Sem uma licença explícita, a lei de direitos autorais proíbe o uso, a modificação ou a distribuição de software. A licença fornece permissão legal para essas atividades.
Obrigações impostas
As licenças normalmente impõem requisitos aos usuários:
- Requisitos de atribuição: Deve preservar avisos de direitos autorais e texto de licença em cópias distribuídas.
- Divulgação do código-fonte: Algumas licenças exigem o fornecimento de código-fonte ao distribuir binários.
- Preservação de licença: Deve incluir o texto da licença com cópias distribuídas.
- Licenciamento de trabalho derivado: Algumas licenças exigem trabalhos derivados para usar a mesma licença (copyleft).
- Concessões de patente: Algumas licenças incluem concessões de patente explícitas ou cláusulas de rescisão defensiva.

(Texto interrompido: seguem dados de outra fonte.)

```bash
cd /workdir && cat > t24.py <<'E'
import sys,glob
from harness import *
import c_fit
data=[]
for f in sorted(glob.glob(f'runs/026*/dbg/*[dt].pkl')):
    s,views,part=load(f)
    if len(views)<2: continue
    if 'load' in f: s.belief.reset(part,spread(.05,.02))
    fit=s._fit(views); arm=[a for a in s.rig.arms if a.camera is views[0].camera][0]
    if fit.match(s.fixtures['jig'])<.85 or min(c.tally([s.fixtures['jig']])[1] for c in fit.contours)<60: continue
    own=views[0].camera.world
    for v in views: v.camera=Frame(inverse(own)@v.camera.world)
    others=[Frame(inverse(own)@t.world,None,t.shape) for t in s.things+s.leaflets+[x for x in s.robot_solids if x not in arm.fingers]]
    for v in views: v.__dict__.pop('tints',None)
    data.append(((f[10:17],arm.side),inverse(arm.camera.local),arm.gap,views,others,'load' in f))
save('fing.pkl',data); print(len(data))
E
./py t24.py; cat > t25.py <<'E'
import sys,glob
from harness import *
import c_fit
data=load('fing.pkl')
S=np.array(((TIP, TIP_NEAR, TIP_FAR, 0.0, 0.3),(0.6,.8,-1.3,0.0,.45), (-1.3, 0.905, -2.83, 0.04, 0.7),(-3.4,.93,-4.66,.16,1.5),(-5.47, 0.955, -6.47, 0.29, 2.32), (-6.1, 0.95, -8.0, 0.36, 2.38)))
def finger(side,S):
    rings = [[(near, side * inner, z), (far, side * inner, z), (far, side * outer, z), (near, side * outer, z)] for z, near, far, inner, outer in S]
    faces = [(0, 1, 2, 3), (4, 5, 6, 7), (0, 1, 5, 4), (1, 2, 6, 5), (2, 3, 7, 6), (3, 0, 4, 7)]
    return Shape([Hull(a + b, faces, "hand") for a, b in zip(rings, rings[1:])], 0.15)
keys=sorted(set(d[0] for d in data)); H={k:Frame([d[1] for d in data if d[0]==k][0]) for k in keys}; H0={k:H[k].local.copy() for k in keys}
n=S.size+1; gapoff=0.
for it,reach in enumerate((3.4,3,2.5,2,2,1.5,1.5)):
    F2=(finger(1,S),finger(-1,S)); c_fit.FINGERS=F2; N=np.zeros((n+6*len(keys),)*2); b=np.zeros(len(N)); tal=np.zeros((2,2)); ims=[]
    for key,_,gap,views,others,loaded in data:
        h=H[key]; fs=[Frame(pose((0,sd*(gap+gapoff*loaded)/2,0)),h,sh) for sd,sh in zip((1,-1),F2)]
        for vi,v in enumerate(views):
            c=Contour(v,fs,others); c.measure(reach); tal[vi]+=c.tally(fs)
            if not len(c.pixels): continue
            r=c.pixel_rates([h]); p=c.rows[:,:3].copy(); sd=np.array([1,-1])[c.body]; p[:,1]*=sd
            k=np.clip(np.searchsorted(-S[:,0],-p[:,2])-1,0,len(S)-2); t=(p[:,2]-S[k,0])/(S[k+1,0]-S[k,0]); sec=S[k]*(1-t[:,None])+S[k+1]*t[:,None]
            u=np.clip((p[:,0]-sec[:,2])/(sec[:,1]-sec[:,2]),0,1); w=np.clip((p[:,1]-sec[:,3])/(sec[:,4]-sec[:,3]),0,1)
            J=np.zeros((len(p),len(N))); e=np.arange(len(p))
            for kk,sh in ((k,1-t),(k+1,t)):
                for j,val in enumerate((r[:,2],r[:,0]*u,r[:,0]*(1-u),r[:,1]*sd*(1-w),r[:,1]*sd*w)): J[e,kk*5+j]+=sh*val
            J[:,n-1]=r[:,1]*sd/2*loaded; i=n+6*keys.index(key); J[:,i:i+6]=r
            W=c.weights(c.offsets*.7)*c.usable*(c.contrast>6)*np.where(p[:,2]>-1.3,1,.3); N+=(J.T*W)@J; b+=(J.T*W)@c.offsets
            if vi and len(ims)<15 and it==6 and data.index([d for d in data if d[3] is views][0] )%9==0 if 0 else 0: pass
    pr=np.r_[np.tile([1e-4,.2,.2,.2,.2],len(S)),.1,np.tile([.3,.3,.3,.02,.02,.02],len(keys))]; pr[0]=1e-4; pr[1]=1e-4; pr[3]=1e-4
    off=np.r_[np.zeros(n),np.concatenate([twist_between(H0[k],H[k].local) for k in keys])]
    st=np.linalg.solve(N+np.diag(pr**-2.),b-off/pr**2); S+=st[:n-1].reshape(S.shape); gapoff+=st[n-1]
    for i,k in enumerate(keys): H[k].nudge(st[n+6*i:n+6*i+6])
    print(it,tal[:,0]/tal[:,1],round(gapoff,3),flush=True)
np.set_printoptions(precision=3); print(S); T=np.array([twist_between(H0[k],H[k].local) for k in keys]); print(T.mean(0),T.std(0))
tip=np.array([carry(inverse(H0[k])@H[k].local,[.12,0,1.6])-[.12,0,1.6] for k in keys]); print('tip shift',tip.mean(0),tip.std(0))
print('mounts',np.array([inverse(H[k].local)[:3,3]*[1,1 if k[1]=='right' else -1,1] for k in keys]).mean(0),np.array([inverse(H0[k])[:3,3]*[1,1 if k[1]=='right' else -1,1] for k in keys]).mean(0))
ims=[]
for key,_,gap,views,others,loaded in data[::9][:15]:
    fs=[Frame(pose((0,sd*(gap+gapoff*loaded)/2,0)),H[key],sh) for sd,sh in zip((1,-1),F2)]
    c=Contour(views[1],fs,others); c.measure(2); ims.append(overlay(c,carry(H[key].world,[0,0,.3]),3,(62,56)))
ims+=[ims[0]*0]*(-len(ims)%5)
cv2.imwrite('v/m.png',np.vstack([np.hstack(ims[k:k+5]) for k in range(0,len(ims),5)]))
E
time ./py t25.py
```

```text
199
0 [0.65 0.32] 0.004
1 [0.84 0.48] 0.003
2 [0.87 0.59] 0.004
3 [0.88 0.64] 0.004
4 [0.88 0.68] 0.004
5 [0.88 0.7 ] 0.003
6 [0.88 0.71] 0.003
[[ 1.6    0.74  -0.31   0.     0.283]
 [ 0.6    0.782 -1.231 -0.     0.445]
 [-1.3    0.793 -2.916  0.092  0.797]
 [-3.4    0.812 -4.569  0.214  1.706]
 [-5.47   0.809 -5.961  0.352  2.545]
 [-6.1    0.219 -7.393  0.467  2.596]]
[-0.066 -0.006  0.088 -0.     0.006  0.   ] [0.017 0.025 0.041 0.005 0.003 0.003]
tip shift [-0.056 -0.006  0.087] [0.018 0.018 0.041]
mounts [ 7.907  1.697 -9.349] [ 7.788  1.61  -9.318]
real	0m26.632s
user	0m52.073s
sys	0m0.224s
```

Isenção de responsabilidade e garantia
Quase todas as licenças de software livre isentam a responsabilidade e as garantias:
- Sem garantia: O software é fornecido "como está" sem garantias de comercialização, aptidão para fins ou não infração.
- Sem responsabilidade: Autores e detentores de direitos autorais não são responsáveis por danos resultantes do uso de software.
- Risco do usuário: Os usuários aceitam todos os riscos associados ao uso do software.
Esses avisos de isenção de responsabilidade protegem os desenvolvedores de software livre contra a responsabilidade legal, reconhecendo que o software normalmente é fornecido livremente sem compensação.
A definição de software livre
A OSI (Open Source Initiative) mantém a definição autoritativa de software livre que especifica critérios para que as licenças sejam consideradas verdadeiramente de software livre:
Requisitos principais
De acordo com a Definição de Software Livre, as licenças de software livre devem:
Redistribuição gratuita:
- Sem restrições: As licenças não podem impedir que ninguém venda ou forneça o software como parte de uma distribuição agregada.
- Sem royalties: As licenças não podem exigir royalties ou taxas para essas vendas.
Inclusão do código-fonte:
- Disponibilidade: Os programas distribuídos devem incluir o código-fonte ou fornecer instruções claras para obtê-lo sem custo.
- Formulário preferencial: O código-fonte deve estar no formulário preferencial para modificações.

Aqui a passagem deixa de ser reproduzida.